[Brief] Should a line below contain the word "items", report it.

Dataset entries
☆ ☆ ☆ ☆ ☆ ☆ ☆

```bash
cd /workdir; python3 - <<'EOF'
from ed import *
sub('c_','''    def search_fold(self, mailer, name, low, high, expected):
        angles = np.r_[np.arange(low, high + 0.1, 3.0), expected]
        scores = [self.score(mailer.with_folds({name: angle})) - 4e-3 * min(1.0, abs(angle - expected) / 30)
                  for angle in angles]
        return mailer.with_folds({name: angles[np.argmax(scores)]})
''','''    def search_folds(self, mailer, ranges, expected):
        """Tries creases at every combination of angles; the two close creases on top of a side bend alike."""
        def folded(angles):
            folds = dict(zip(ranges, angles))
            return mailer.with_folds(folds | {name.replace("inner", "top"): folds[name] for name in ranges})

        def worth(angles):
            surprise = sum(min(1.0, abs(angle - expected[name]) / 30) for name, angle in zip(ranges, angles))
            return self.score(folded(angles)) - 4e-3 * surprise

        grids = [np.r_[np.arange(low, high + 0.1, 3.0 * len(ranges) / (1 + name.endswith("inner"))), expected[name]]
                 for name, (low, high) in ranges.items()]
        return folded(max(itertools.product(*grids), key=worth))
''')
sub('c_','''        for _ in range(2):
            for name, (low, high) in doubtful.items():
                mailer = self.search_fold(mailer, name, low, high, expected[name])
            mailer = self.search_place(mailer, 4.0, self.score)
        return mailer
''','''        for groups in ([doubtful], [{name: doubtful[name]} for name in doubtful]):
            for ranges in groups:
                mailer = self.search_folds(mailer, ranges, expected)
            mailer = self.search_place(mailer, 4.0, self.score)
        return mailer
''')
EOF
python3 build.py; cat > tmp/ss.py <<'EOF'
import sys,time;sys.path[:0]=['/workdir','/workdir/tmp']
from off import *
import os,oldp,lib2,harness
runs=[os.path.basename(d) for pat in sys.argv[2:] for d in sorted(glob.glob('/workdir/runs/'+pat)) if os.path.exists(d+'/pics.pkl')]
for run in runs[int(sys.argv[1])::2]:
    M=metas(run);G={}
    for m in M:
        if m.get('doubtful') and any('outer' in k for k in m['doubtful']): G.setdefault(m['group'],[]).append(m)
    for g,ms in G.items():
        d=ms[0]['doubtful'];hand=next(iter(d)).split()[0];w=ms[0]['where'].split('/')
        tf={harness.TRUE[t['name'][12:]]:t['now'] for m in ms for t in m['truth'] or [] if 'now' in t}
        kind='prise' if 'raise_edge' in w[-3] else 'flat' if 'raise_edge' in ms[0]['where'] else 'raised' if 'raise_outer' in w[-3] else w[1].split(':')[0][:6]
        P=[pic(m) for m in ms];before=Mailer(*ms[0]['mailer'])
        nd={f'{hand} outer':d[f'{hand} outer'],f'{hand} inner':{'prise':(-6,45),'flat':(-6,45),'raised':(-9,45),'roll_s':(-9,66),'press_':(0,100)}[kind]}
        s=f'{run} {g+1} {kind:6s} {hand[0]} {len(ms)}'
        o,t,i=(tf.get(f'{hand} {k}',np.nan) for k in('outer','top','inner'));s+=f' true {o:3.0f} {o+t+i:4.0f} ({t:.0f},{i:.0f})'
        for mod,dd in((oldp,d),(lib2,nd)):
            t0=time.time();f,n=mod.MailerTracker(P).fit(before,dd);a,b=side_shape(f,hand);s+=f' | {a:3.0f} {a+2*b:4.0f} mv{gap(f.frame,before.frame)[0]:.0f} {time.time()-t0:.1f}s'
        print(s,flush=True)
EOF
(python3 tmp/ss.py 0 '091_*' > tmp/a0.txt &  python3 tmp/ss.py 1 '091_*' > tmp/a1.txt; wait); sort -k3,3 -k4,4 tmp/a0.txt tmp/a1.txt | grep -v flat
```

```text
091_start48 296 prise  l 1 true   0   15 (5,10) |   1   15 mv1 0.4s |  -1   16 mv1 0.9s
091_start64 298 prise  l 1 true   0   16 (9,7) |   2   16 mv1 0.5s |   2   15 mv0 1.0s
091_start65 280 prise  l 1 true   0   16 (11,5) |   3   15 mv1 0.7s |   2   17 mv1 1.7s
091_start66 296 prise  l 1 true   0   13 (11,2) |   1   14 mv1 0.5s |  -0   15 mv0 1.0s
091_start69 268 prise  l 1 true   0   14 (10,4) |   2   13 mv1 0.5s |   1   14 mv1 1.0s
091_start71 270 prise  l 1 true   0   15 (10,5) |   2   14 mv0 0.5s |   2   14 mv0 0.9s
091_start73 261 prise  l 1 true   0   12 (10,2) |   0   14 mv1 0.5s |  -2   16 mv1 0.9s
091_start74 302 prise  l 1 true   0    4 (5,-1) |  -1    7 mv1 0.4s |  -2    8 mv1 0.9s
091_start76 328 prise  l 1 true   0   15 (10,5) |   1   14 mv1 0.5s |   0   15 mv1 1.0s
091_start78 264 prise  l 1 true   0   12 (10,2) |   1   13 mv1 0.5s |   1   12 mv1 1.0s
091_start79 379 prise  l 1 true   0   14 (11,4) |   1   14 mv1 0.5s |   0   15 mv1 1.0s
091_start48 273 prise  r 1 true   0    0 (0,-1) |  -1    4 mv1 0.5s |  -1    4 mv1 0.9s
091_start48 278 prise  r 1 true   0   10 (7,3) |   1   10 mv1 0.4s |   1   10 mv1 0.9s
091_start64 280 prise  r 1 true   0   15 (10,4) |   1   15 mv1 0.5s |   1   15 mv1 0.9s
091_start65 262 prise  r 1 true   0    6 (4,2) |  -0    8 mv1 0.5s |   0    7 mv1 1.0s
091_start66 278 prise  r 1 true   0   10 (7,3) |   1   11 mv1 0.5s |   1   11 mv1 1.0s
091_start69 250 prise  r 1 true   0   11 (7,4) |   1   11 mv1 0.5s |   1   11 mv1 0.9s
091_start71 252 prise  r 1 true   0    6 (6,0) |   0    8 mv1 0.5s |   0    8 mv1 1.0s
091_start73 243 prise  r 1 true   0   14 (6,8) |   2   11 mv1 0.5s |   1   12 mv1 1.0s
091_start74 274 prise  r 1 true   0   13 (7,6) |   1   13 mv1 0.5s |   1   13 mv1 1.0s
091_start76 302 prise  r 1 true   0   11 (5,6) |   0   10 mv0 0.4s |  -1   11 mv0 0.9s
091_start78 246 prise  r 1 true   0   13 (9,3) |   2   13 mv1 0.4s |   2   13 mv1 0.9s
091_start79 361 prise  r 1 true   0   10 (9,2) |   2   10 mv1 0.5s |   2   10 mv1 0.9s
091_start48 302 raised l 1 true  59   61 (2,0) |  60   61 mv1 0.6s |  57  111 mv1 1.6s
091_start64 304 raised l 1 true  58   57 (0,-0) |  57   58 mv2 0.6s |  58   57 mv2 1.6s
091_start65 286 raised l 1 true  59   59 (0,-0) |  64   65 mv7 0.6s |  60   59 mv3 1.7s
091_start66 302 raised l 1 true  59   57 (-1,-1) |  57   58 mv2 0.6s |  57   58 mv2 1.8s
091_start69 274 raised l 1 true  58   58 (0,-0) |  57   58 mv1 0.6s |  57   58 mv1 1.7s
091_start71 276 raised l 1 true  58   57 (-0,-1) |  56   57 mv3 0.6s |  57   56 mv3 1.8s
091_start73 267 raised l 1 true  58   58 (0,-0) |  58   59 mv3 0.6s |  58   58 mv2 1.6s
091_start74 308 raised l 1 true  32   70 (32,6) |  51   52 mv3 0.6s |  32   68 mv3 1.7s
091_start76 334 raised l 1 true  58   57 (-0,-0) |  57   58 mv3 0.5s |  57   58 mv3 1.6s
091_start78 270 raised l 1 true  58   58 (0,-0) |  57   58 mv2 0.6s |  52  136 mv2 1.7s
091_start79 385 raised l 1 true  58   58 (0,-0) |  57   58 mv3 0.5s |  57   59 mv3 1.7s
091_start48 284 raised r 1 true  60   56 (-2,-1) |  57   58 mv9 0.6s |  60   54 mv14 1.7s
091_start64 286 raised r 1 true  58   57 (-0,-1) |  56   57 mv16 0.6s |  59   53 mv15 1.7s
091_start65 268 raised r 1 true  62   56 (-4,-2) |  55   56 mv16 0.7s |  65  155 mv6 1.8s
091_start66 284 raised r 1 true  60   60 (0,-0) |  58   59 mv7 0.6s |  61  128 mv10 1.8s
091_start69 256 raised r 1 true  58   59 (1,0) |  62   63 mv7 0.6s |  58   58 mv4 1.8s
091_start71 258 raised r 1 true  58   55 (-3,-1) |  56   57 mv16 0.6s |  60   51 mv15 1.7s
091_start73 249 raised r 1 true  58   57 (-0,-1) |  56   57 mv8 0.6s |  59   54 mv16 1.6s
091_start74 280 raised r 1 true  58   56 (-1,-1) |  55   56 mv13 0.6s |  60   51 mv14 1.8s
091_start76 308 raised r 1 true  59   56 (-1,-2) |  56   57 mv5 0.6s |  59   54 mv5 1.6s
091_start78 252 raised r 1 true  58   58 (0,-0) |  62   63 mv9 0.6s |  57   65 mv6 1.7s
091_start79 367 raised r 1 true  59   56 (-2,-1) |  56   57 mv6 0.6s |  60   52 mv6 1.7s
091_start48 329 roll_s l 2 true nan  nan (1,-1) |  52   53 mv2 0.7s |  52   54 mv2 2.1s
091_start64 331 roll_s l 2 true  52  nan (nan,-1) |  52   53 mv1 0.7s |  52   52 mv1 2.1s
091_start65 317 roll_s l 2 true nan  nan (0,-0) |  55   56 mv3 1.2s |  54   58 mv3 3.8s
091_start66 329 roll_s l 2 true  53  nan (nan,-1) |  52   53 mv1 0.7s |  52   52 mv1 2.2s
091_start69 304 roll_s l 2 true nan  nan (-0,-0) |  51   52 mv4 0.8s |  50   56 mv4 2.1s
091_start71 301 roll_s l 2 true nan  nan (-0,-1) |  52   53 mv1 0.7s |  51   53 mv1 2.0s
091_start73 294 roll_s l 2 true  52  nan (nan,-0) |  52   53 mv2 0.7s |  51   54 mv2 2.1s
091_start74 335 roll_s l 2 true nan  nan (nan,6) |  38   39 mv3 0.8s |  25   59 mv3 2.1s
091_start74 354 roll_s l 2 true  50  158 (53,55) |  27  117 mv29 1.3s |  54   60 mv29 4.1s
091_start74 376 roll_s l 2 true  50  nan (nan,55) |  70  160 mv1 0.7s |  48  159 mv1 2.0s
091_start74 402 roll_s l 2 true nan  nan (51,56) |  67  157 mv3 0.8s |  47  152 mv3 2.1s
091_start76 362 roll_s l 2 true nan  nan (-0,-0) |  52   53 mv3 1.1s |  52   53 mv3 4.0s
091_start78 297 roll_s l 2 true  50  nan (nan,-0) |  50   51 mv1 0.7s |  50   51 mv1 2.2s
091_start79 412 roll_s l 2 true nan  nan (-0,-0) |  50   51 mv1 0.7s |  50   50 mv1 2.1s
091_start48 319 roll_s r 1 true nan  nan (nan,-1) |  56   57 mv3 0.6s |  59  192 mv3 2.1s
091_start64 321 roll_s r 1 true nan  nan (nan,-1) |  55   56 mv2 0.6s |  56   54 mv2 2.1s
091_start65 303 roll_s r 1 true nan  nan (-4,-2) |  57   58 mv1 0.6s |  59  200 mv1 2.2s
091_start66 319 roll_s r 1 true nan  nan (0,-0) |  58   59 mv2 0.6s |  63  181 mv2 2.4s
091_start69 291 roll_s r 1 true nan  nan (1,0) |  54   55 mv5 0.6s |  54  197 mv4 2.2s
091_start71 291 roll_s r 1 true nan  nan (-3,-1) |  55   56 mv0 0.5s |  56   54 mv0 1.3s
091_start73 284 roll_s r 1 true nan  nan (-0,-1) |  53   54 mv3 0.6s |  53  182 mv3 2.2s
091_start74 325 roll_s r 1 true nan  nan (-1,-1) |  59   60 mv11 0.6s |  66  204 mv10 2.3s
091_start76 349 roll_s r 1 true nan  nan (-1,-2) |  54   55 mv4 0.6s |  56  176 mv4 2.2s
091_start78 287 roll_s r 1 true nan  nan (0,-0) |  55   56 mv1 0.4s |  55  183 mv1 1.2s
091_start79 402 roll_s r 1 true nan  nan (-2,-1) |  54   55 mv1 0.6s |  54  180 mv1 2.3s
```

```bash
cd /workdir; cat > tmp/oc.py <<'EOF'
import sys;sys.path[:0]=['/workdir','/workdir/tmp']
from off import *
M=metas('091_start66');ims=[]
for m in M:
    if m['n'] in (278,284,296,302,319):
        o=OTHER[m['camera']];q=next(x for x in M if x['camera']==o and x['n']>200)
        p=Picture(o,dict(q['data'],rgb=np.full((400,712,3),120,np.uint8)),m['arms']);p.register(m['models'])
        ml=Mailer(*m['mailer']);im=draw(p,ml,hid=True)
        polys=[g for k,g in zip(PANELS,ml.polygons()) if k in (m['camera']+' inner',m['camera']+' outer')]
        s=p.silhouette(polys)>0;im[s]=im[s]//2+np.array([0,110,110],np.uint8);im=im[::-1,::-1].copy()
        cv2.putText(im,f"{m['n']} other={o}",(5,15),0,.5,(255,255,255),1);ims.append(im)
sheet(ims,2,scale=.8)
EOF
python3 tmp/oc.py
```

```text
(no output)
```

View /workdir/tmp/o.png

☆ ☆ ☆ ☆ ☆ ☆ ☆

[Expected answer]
                 for name, (low, high) in ranges.items()]
            for name, (low, high) in doubtful.items():
    for g,ms in G.items():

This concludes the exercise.